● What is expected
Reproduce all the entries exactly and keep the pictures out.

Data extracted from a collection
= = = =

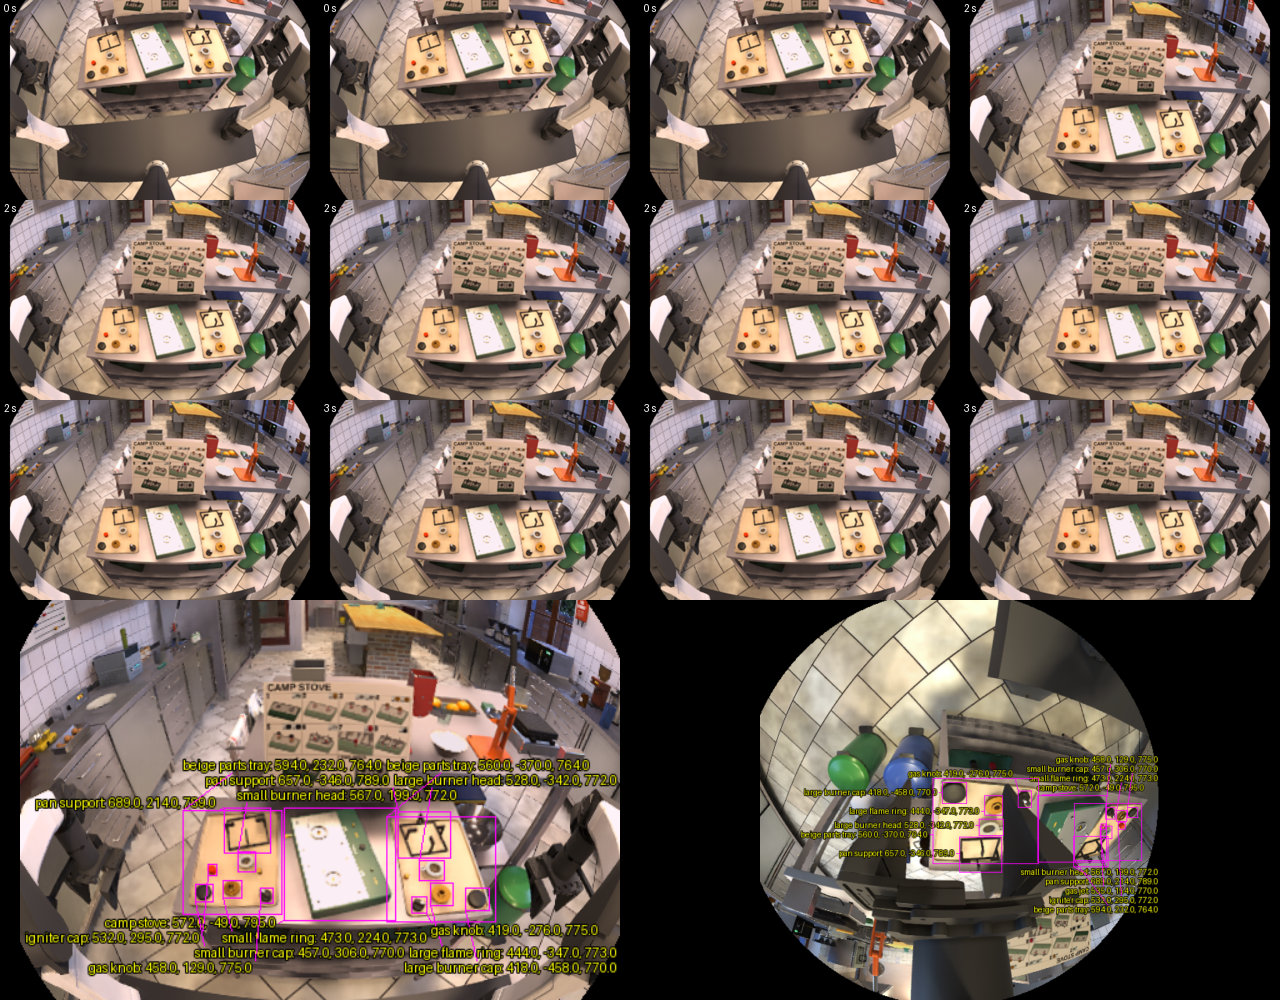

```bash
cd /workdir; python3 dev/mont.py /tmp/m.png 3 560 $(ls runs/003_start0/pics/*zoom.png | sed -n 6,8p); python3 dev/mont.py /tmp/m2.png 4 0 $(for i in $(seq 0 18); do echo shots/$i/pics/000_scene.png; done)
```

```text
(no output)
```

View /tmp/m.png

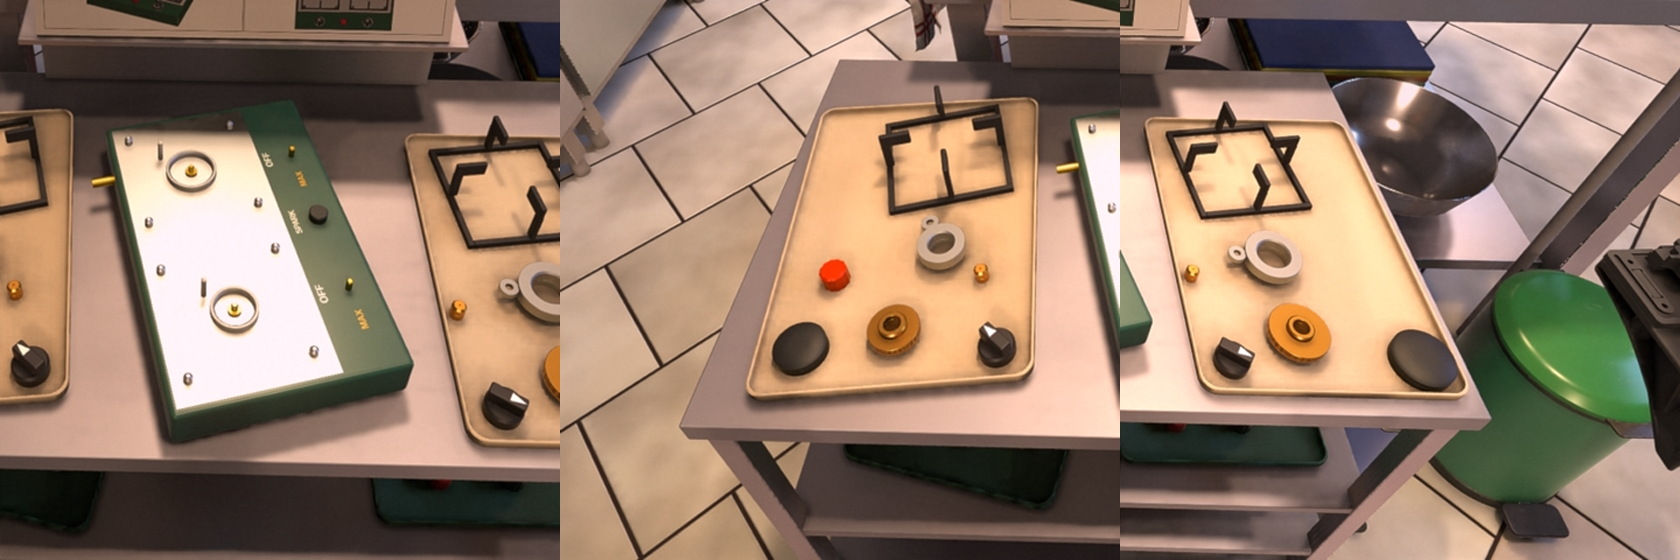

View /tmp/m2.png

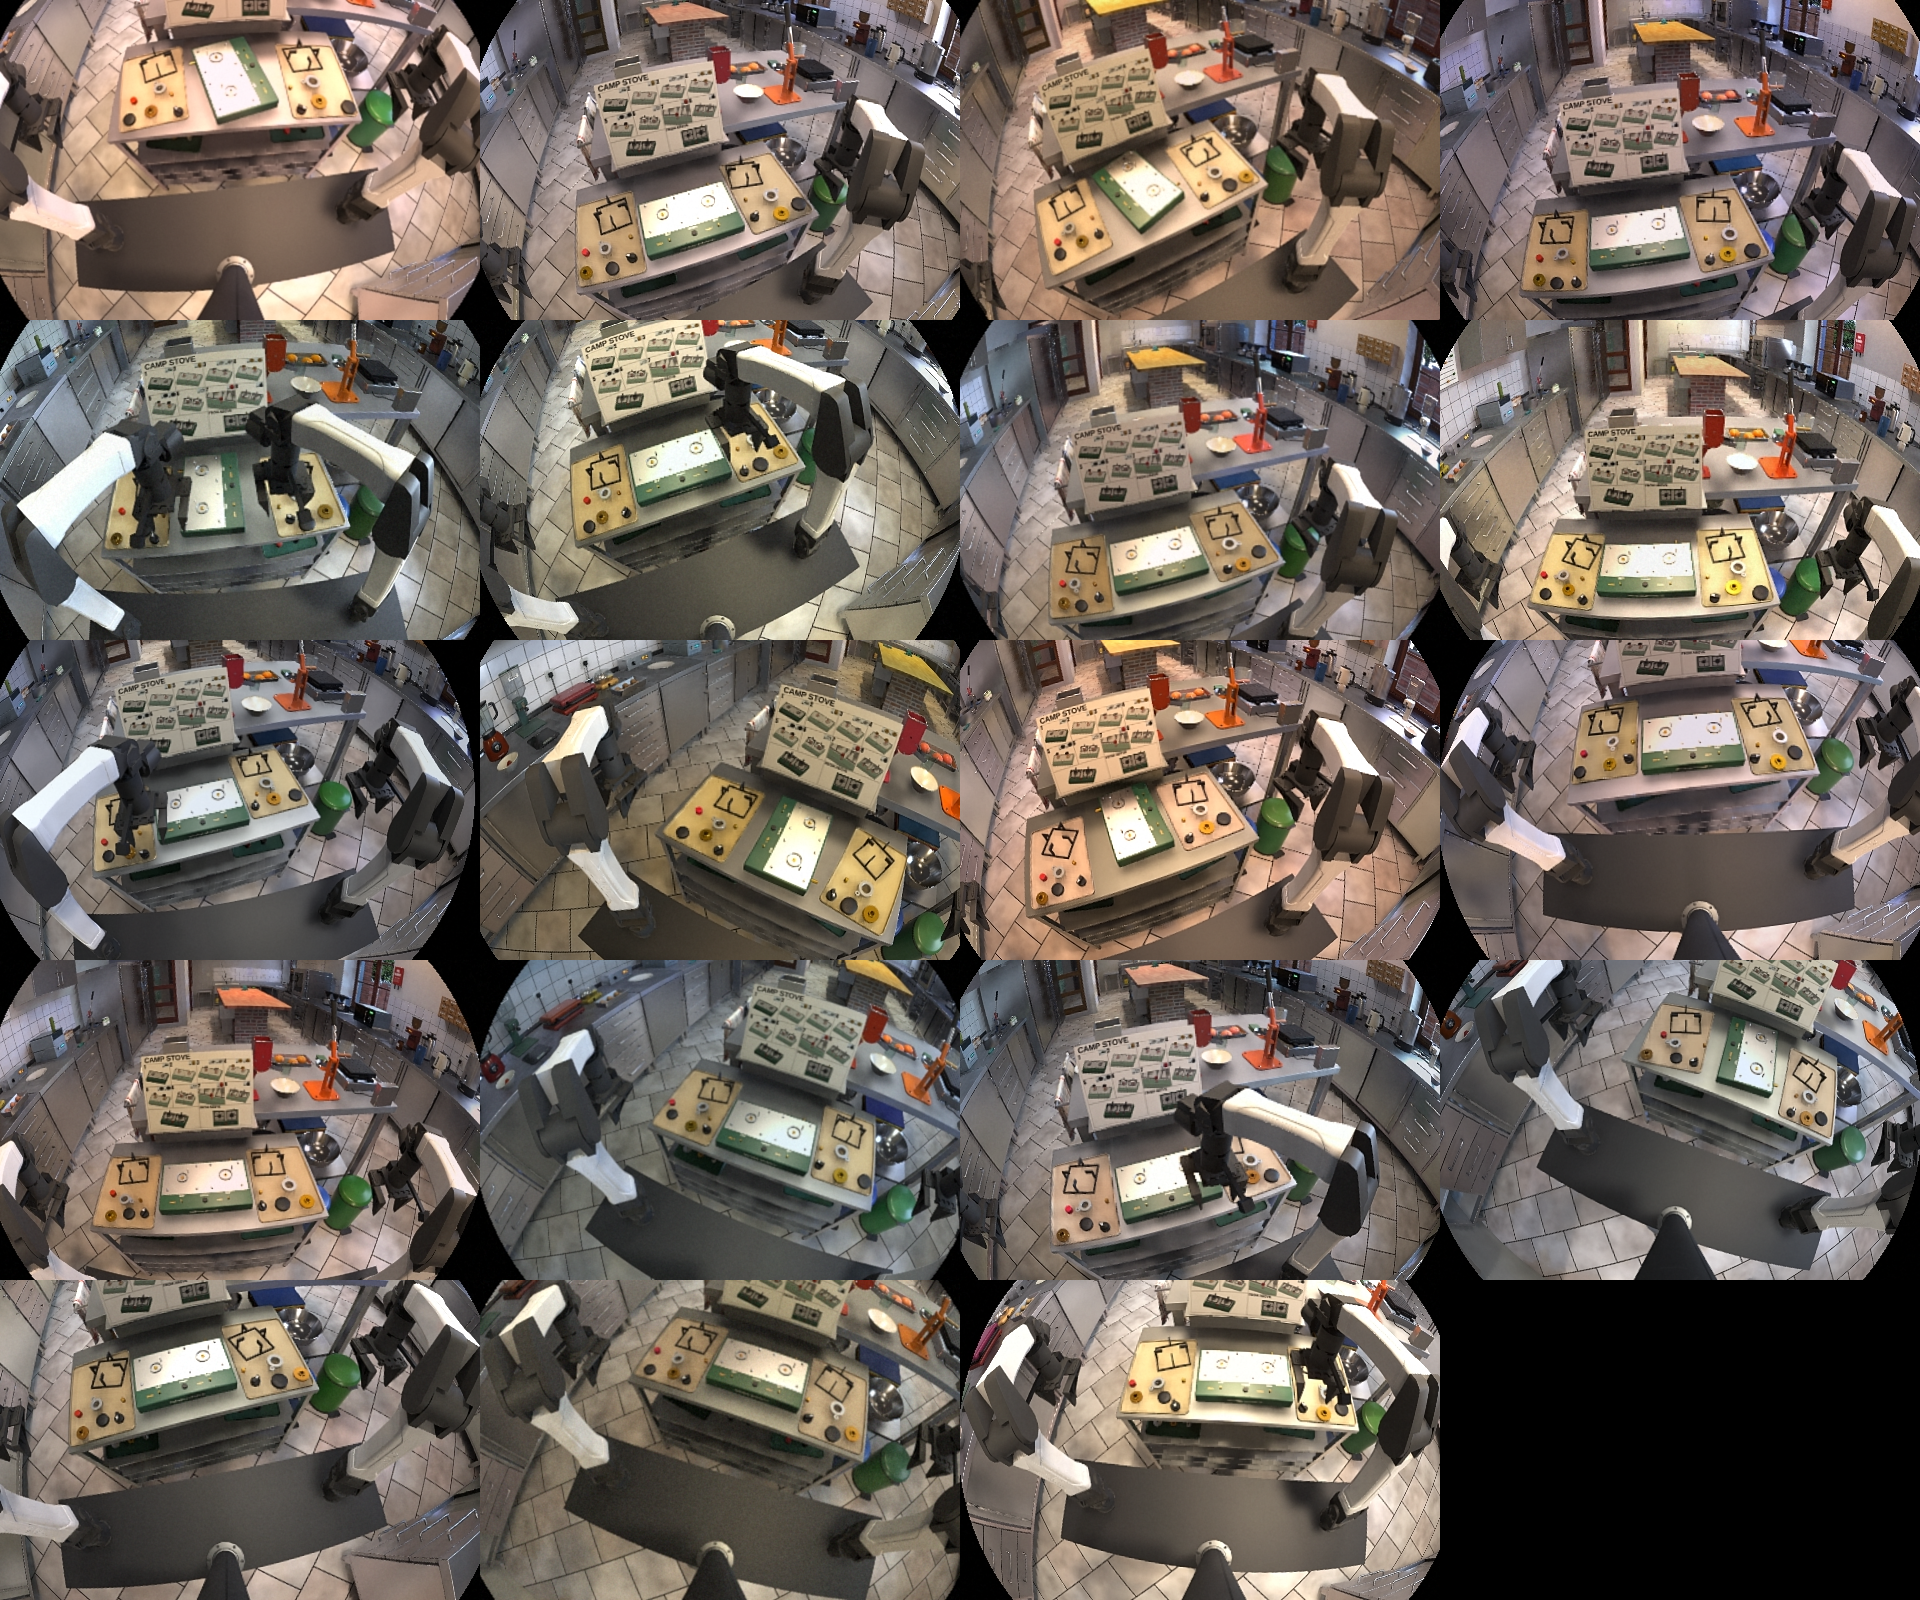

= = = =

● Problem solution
```bash
cd /workdir; python3 dev/mont.py /tmp/m.png 3 560 $(ls runs/003_start0/pics/*zoom.png | sed -n 6,8p); python3 dev/mont.py /tmp/m2.png 4 0 $(for i in $(seq 0 18); do echo shots/$i/pics/000_scene.png; done)
```

```text
(no output)
```

View /tmp/m.png


View /tmp/m2.png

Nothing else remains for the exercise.